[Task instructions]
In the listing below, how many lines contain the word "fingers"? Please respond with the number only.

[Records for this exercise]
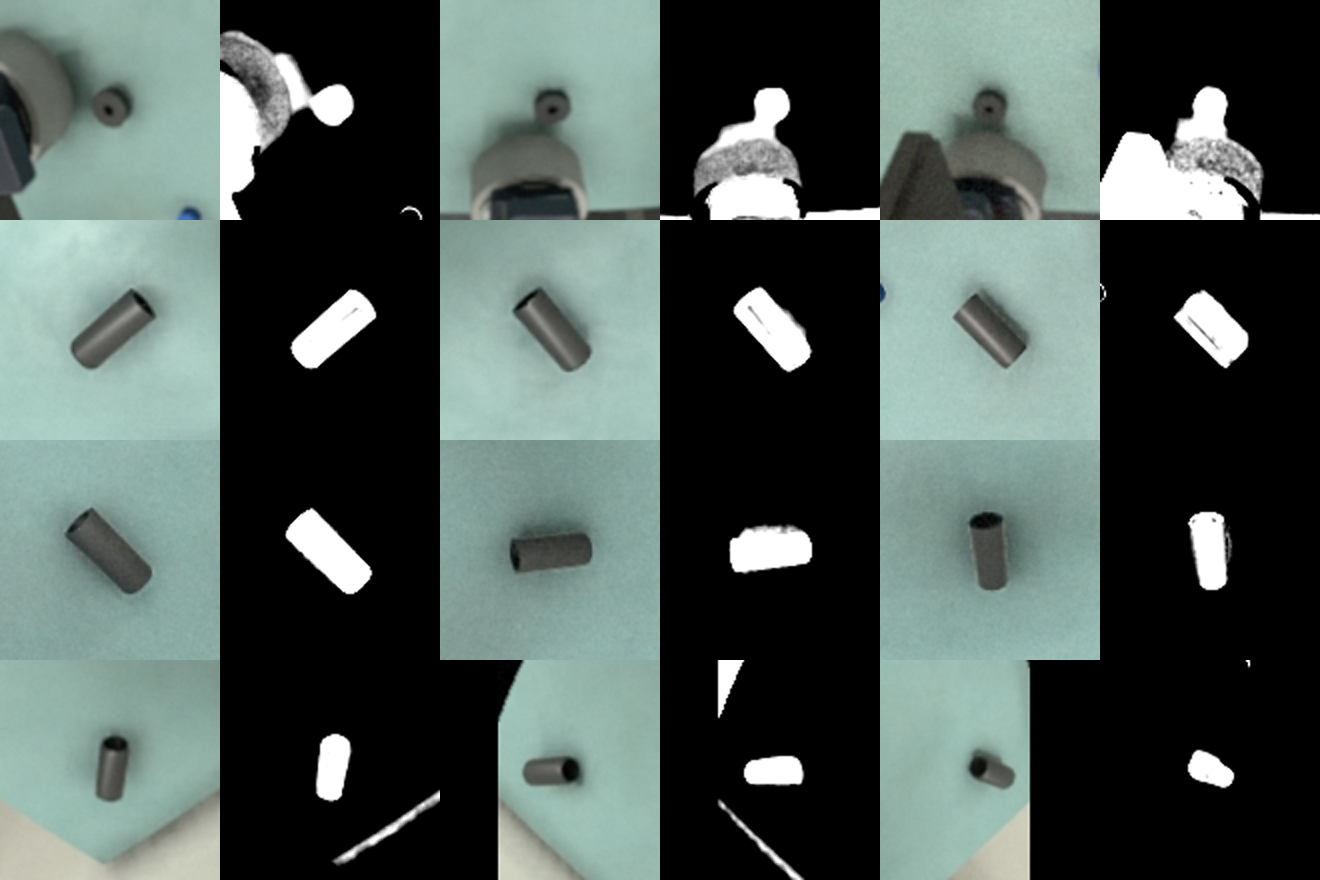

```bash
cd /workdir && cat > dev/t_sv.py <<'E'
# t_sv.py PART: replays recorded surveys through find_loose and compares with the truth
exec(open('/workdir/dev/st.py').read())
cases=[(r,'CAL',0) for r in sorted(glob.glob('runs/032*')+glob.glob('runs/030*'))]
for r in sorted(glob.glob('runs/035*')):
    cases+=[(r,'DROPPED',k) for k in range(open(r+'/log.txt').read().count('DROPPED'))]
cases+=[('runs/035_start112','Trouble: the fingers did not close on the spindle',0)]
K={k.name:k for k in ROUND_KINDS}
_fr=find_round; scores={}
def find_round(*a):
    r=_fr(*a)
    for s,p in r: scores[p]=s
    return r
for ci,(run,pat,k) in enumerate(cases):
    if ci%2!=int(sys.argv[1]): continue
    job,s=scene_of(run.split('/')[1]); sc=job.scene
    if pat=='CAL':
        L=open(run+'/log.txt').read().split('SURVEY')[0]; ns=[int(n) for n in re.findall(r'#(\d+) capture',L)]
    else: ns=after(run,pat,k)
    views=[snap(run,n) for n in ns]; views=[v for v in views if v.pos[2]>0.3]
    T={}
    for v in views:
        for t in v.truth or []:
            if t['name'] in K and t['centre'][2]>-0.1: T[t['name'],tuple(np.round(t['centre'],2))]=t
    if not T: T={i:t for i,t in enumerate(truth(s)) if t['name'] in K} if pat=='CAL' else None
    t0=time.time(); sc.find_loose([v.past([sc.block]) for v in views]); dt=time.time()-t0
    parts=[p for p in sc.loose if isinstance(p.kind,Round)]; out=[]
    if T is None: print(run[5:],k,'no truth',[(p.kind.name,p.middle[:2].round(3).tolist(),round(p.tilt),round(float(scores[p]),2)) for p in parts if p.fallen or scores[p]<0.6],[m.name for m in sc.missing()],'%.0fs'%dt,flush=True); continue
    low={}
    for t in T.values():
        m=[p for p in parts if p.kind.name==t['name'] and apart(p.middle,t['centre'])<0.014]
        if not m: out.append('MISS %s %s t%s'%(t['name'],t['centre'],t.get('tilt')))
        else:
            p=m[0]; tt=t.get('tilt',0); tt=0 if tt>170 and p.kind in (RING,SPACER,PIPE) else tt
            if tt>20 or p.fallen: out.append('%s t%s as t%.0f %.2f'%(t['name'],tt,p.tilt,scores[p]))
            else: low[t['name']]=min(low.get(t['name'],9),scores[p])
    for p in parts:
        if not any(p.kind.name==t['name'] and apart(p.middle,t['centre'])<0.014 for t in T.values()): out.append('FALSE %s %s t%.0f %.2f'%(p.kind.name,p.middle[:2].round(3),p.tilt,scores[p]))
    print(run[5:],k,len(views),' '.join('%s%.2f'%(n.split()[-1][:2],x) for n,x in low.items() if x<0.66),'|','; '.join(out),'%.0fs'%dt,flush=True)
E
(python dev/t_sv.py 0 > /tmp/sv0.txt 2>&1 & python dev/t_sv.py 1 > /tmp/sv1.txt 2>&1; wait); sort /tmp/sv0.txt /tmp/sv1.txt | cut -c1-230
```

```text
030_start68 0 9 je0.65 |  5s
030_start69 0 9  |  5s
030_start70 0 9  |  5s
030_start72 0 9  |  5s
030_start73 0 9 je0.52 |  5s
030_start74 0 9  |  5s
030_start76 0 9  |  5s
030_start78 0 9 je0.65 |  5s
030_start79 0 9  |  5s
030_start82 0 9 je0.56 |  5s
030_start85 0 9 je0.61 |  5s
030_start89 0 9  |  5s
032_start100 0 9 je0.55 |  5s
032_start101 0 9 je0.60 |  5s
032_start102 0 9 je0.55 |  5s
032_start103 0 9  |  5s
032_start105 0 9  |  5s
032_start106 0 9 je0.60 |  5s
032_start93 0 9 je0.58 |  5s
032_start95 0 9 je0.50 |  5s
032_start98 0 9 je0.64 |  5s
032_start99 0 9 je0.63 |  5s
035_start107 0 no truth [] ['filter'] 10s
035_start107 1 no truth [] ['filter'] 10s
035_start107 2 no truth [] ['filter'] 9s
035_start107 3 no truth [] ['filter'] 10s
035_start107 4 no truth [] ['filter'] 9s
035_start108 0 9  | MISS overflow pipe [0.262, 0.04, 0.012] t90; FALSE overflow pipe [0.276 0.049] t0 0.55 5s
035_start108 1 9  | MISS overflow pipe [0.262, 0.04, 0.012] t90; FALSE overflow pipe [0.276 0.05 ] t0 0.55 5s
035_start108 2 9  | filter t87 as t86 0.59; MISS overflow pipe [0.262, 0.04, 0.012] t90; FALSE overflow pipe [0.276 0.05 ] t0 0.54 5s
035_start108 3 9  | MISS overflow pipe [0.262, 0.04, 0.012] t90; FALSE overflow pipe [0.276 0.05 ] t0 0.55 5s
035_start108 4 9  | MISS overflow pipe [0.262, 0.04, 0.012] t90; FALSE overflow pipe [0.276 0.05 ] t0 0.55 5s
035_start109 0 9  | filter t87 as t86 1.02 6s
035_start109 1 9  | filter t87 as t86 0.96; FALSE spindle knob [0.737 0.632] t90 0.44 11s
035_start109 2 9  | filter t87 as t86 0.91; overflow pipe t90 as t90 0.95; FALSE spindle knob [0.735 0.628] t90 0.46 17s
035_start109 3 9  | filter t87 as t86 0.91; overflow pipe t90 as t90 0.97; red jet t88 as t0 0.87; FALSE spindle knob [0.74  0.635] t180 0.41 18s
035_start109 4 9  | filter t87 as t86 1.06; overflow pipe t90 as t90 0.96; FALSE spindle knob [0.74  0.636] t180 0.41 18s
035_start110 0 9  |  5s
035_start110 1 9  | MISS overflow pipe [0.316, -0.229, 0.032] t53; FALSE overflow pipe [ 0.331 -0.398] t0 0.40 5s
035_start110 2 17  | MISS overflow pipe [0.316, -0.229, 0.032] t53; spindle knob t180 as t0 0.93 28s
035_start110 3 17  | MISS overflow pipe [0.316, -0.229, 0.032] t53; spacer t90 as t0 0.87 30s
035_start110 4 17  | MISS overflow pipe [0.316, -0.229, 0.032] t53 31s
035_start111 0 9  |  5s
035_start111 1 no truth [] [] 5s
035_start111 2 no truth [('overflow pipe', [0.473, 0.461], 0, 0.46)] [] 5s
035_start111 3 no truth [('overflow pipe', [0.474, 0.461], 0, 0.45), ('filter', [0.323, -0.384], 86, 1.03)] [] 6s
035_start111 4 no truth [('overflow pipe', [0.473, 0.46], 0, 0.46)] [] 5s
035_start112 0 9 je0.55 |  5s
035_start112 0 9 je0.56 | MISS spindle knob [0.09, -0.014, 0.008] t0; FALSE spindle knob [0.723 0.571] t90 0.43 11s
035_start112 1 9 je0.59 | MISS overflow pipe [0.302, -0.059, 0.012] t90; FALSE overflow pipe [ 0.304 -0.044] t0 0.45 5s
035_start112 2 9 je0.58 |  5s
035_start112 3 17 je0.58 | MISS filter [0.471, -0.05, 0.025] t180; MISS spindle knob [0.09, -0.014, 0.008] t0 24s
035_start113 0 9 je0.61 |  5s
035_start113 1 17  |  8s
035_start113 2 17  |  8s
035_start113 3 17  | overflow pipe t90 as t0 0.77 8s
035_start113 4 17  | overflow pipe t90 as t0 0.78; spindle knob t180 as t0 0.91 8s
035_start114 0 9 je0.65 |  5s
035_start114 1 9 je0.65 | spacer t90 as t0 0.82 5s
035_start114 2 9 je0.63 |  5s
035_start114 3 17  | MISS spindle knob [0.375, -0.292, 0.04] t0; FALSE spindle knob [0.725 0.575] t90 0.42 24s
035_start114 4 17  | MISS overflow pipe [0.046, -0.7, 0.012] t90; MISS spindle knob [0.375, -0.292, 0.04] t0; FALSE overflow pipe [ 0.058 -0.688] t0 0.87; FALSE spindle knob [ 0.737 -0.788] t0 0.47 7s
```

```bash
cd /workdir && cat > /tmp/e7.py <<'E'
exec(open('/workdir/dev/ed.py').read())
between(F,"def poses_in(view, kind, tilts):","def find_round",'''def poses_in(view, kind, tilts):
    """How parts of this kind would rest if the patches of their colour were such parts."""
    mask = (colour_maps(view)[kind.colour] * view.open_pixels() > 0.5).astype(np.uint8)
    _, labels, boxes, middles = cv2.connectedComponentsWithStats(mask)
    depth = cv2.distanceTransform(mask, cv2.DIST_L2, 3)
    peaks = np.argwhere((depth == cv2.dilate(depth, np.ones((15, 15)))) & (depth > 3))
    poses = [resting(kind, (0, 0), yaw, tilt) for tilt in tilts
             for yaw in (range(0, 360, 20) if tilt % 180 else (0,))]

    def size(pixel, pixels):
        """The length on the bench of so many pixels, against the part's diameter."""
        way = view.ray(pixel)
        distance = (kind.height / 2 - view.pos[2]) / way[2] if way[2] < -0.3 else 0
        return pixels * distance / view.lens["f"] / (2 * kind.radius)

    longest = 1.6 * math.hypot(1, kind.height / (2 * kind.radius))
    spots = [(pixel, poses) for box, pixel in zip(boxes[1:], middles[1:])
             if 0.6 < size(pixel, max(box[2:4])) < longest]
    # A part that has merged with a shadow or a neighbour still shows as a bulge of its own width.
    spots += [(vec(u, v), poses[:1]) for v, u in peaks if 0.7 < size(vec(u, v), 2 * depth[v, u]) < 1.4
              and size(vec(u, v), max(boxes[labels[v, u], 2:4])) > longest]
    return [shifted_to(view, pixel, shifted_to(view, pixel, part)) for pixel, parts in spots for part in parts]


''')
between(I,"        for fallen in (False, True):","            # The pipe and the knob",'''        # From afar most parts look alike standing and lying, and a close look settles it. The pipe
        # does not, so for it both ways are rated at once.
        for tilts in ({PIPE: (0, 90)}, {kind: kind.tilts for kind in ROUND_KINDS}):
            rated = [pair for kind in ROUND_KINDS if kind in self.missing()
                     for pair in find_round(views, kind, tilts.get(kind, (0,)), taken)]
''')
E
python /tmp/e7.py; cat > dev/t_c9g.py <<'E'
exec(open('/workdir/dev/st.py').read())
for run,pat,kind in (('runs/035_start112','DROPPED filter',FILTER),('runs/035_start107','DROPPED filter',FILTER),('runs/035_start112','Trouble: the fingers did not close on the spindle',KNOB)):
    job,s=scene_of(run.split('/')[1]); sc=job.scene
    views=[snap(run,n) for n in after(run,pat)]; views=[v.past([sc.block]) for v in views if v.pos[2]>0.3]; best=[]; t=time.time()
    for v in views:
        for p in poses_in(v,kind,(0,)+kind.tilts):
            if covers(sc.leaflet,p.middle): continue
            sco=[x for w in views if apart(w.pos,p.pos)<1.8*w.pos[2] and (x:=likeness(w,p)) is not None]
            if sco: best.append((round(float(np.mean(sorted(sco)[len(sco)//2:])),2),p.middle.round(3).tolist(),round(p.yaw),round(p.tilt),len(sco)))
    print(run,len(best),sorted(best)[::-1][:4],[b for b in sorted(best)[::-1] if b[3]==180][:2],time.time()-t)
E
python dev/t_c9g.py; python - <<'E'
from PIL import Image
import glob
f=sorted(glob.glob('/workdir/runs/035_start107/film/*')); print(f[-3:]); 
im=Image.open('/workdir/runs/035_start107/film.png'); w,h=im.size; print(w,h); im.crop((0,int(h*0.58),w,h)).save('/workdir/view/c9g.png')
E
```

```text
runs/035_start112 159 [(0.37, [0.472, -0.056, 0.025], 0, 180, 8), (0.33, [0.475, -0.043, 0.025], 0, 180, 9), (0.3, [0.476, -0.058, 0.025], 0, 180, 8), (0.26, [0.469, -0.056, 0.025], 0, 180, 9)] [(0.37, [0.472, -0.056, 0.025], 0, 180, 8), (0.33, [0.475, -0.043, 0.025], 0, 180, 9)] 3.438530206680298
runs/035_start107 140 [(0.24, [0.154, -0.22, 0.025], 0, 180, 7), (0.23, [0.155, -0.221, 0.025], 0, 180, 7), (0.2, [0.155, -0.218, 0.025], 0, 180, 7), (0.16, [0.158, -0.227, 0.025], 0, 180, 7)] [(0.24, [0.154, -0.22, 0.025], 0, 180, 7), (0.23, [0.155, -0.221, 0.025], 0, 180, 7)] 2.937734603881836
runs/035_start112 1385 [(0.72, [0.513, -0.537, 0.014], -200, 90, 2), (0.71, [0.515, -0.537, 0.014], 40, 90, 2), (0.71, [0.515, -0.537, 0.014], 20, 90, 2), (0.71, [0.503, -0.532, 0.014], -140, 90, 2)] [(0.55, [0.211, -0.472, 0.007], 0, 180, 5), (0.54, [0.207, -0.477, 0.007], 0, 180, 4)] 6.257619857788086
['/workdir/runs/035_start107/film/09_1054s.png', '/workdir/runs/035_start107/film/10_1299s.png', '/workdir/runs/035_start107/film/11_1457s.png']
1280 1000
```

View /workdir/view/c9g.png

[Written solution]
2